Pocket the Rocket

Aaliyah is Delphine’s best friend. Some people go further and call her Delph’s only friend. I don’t think that matters. I think if you only have one true friend in your life that’s probably enough. The only concern is if Aaliyah stops being Delph’s friend. I mean, the kid’s eleven. She’s perfectly entitled to. When I was eleven, I shopped around for friendship. This is what makes the breath catch in our throats. Because without Aaliyah Delph really would be lonely.

Then reality shows itself. Pocket arrives at our house. Just a side note – as soon as Aaliyah enters the bungalow she assumes the name ‘Polly Pocket’. Jack gave her this name when she was seven years old. It was one of the first times she came round to our house. Jack names everyone you see; he is the family namer. I remember that she pulled a disdainful face even then. She has definitely grown into her name since. Ironic really since she hasn’t grown that much. Still, I hear her referring to herself as Polly Pocket while she’s here, so it can’t be that bad. But only in the bungalow. She is clear on this. Outside the bungalow she is always Aaliyah. Do you think the kid has any problems with knowing her own mind? Exactly.

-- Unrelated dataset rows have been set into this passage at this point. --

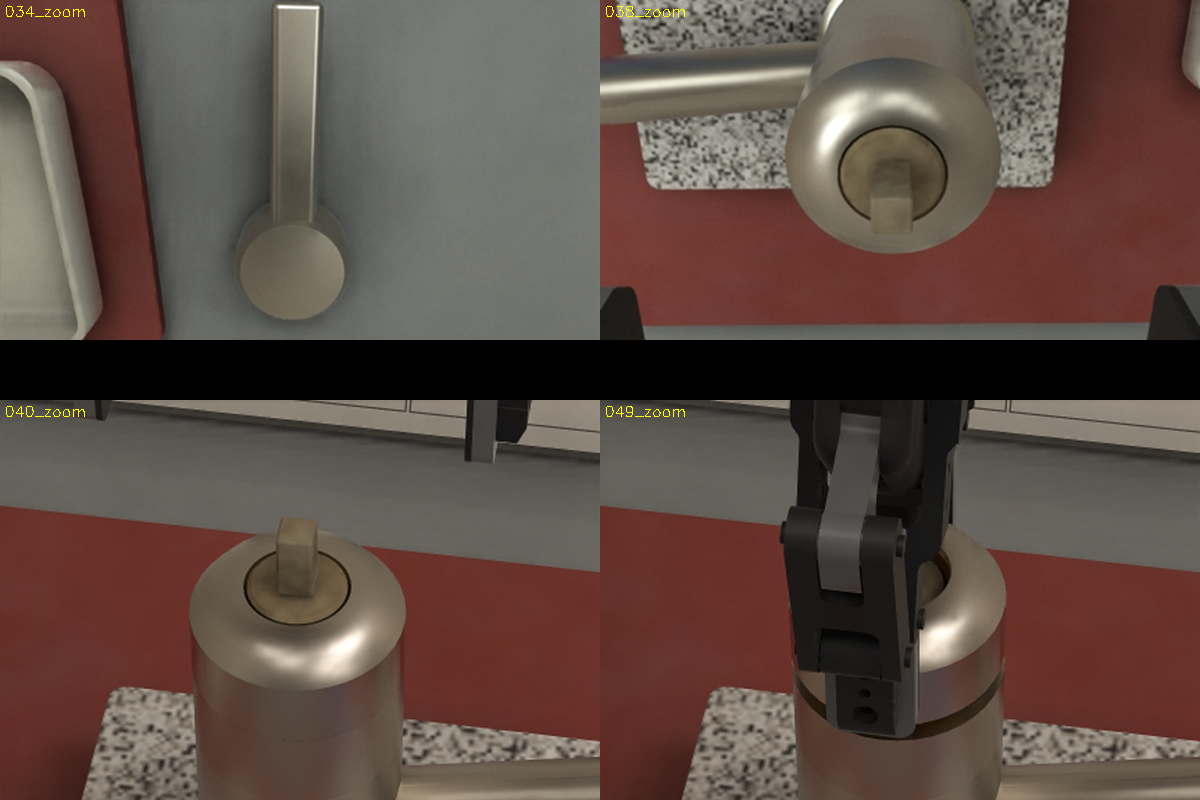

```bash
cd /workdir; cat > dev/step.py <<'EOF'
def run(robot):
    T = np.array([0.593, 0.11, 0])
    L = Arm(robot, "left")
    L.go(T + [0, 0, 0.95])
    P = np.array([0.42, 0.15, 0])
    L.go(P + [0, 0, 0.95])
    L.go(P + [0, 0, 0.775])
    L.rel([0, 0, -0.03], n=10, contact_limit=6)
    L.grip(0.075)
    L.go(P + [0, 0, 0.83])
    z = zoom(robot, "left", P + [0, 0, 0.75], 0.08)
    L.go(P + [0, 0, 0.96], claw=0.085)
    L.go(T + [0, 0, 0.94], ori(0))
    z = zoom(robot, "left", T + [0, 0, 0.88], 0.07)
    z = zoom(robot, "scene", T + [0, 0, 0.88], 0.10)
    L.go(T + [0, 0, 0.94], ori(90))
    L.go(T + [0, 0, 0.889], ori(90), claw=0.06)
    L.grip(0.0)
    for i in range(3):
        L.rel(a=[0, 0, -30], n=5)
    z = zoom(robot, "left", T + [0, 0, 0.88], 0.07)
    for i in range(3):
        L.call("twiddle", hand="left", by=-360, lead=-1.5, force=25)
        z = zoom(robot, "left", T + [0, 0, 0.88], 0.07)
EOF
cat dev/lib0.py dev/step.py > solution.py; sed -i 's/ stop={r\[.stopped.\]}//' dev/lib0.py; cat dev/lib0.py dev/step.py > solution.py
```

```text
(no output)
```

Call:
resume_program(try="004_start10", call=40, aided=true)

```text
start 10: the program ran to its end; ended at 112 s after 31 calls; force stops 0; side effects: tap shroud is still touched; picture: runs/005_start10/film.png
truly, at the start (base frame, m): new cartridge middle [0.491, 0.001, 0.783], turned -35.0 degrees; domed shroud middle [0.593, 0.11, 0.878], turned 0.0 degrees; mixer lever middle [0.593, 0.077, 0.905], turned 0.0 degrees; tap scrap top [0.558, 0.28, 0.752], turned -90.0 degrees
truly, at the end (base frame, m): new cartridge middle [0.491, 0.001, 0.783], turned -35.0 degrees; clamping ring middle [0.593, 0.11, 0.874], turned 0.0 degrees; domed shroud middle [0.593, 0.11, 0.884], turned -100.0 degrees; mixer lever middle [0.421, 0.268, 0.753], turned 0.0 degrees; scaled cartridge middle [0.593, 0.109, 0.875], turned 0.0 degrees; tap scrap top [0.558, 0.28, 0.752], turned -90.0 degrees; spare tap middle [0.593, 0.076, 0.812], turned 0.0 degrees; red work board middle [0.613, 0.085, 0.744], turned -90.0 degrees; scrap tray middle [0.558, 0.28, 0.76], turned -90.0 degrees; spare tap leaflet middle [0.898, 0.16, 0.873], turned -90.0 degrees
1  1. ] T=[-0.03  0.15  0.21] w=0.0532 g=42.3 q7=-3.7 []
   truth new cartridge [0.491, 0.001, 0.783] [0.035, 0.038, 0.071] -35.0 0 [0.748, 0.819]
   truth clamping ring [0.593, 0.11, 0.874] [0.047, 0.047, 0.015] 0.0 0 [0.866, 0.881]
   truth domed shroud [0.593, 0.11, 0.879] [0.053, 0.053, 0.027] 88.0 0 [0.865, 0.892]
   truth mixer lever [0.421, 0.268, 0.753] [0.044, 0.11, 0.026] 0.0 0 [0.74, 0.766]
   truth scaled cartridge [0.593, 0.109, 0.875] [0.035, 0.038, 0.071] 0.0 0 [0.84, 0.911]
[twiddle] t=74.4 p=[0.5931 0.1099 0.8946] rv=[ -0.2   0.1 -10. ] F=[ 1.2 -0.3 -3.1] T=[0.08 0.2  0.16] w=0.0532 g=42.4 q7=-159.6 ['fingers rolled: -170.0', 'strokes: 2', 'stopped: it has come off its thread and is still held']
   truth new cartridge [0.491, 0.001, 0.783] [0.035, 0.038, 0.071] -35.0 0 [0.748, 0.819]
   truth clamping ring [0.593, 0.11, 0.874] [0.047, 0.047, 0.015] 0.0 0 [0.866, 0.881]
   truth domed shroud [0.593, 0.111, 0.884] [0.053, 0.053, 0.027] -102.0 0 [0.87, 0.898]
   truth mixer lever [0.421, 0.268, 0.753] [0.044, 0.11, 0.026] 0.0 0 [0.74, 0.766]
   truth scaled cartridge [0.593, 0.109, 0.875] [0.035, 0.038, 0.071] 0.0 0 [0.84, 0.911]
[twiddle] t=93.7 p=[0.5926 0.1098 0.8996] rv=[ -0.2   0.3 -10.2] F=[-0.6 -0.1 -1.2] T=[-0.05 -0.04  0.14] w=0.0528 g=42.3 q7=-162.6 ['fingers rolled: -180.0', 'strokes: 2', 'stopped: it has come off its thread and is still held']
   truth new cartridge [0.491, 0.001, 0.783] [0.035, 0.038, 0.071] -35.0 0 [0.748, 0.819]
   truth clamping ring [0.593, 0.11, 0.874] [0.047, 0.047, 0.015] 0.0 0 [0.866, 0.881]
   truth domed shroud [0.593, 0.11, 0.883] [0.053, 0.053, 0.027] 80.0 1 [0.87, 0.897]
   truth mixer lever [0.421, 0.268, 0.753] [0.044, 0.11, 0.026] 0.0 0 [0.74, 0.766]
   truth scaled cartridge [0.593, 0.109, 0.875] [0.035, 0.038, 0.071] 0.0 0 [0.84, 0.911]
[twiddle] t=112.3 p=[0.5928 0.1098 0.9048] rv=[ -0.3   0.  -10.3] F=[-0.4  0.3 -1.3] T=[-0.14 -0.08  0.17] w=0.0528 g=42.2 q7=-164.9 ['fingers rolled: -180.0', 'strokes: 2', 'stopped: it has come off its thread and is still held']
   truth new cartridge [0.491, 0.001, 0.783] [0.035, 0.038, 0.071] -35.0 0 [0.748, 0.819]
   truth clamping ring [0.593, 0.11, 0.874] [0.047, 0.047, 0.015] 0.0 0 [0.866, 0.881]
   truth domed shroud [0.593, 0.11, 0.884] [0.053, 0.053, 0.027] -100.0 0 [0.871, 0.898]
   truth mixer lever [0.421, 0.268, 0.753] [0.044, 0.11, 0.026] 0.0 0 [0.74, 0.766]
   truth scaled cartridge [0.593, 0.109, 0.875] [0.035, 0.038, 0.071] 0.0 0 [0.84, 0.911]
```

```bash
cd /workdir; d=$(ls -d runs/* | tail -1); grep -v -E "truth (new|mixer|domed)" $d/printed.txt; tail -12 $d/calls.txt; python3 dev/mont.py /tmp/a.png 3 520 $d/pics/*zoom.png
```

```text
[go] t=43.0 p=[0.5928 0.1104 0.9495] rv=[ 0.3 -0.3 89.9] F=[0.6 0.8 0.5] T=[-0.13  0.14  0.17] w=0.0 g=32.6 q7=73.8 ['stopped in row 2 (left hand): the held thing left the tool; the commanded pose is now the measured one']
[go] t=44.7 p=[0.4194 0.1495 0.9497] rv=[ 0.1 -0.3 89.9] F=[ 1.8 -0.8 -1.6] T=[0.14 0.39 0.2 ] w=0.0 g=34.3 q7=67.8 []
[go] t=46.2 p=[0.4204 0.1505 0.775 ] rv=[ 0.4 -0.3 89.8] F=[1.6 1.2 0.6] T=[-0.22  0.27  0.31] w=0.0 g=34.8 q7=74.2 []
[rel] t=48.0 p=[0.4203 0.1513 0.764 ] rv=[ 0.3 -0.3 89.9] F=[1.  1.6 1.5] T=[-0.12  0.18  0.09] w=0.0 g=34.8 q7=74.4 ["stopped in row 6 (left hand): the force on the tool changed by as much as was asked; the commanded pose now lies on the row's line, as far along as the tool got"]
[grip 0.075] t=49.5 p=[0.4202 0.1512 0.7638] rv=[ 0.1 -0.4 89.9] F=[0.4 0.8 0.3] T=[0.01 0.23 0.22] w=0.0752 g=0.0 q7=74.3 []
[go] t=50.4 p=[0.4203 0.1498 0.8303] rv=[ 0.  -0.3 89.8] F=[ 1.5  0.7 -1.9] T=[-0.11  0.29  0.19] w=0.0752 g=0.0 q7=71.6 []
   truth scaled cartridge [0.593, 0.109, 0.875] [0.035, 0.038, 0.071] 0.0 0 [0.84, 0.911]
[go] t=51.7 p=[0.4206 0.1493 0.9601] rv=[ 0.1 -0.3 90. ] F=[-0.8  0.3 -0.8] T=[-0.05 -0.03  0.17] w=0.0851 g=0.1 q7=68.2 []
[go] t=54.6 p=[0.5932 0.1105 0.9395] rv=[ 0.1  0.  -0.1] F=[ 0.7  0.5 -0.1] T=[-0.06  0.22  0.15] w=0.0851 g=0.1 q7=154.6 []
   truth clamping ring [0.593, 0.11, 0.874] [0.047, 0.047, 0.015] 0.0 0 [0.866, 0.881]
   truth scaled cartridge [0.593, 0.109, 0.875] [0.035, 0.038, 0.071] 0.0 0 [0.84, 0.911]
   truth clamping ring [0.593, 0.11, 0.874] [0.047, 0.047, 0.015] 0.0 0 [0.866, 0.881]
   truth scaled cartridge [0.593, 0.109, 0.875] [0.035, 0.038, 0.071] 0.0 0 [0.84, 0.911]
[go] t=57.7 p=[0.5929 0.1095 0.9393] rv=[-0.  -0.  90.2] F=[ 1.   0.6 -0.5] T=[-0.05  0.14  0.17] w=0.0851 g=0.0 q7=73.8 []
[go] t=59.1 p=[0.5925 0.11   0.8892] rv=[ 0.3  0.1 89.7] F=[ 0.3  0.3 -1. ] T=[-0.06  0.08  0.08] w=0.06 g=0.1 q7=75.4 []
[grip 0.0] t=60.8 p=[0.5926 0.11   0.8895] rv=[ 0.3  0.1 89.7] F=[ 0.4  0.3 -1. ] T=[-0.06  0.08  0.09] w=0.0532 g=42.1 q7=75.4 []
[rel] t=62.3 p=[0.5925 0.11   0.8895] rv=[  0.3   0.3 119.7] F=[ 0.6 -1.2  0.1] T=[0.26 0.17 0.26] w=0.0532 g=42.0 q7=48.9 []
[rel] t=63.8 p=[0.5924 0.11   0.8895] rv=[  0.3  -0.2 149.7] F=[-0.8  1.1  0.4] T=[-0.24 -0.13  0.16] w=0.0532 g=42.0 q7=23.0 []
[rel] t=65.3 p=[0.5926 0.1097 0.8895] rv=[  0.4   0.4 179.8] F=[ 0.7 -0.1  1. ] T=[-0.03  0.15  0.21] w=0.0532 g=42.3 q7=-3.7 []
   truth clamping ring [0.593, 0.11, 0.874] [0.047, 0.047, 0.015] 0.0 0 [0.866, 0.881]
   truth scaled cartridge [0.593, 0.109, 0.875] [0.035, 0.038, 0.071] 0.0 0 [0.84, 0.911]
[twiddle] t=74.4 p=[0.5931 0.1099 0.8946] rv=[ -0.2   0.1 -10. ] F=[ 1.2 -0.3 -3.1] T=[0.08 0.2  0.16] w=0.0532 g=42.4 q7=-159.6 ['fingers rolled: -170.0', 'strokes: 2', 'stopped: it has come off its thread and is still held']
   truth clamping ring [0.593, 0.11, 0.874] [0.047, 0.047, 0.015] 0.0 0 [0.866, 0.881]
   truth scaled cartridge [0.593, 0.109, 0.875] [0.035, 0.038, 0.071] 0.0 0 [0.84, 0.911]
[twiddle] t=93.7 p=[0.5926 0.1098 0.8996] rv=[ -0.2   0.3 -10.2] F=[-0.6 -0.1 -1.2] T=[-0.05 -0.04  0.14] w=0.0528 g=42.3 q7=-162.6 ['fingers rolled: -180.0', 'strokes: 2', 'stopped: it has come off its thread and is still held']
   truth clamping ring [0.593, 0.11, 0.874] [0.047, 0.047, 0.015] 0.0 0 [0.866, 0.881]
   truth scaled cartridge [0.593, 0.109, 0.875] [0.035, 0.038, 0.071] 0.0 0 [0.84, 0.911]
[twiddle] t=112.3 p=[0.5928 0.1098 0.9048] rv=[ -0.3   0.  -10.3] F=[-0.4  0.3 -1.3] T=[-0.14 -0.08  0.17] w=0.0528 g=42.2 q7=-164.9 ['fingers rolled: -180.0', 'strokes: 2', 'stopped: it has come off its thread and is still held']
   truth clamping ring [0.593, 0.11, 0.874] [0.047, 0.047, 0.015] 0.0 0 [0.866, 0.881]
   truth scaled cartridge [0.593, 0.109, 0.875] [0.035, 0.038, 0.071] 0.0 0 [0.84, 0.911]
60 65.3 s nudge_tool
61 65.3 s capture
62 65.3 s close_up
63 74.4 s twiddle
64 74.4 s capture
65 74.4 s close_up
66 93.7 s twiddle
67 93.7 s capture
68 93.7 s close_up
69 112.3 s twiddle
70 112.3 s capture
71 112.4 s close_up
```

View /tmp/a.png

Polly P comes through the door. ‘Hello, my third home,’ she’ll say. Fin comes to say hello and jumps all over her. She screeches and always gives her a hug. ‘How are Finny Fin? Did you miss me?’ Fin licks her all over.

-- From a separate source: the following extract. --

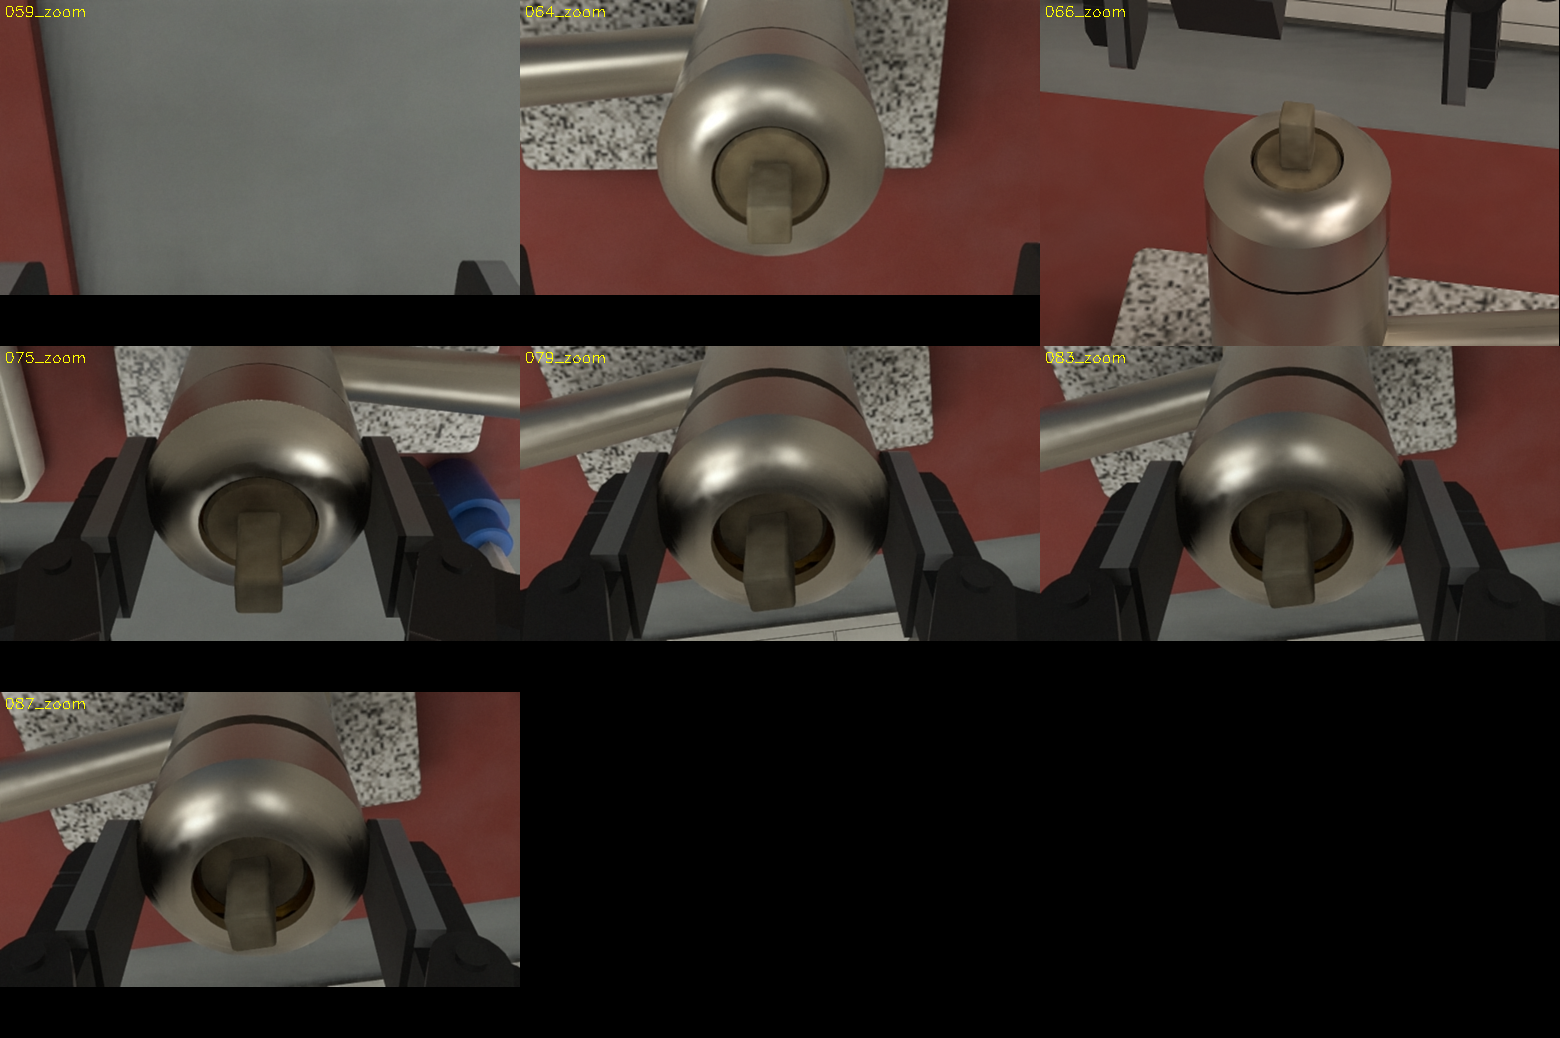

‘How are you Polly?’ I say while usually in the vicinity of the kitchen sink. I know; stereotypical or what. But I do like a good sink.

Polly never quite answers me. It’s a breezy hi from her and straight to the living room. And there she stays for days. With Delphine. This is because she and Delphine are a self-contained unit. They entertain each other, squabble, laugh uproariously and go to bed reluctantly every night. Then they wake up and do exactly the same thing the next day. And the next.

After two days together, they can get a little grumpy. They’re no different to anyone else who hangs out intensely with someone else for a slightly too long. Do they begin to argue at this point? Get offended and cry as some kids might? Ha! They withdraw from one another instead. Who’s to say that kids aren’t as smart as grown-ups? Aaliyah goes on her phone and Delphine starts to draw. Their great Barbie game comes to a temporary close.

I have to say; in these moments I can get a bit nervous. My imagination tends to run away with me. What if they stop being friends I think? What if Aaliyah doesn’t want to come over anymore? Sometimes too, Aaliyah is around when the family hot-headedness takes over. Nine out of ten it goes like this – Lu gets rude, Jack gets offended and I have to deal with it. Sometimes I don’t deal with it right either and everyone ends up being mad.

At the end of the chaos, I suddenly remember that Polly Pocket is still here. This fact hits me and I have to sit down. Now she definitely won’t want to come back I breathe. Delphine will be lonely now. And sad. So much so that we’ll need to change things around and she’ll need to go to real, sorry I mean mainstream school. Oh shit. I’d better call the school on Monday.

With my heart thumping like a panicky drum, I peek into a quiet living room. Delphine and Aaliyah are playing together as calmly as two children could play. They’ve heard the shouting (obviously) but they certainly aren’t mirroring this bad behaviour. They are doing the opposite: demonstrating how people should behave with one another.

I shake my head and retreat. Later, I’ll bring it up casually when Polly P is in the kitchen.

‘What did you think about the argument earlier, Polly P?’

Aaliyah swallows her water down. ‘It was terrifying.’

My eyebrows raise. ‘You were scared?’

She nods but she doesn’t look scared at all. I’ll go a step further, and say I know that there is zero fear in this child. Without a second look she’ll go straight back into the living room. ‘Delph, I think we should play that Baywatch game again.’

Delph gets up faster than if I’d ever asked her to do a single chore. She wipes her brow. ‘Let’s go.’

Polly P does go home eventually though. And when she’s gone, I admit I do feel my imagination creeping up on me. Insecurities come back knocking. Aaliyah won’t want to come back to this crazy house. She’s going to make other friends and she won’t want to hang out with Delph. I mean, at some point they’re going to have to grow up. And they won’t want to play kids stuff anymore. Right?

The phone pings at the end of the week. ‘Am I coming over this weekend?’ the message will say.

I never answer straight away. I like to leave it a little while. Finally, I’ll start typing. ‘Do you want to come over?’

‘Yes,’ the reply comes back. That’s it. No please and no negotiation. Just yes.

So Saturday arrives and the front door opens. Aaliyah blinks around in satisfaction. ‘Back home,’ she says, ‘thank goodness. And how are you Finny Fin?’ Since Fin is jumping all over her. Just like last week.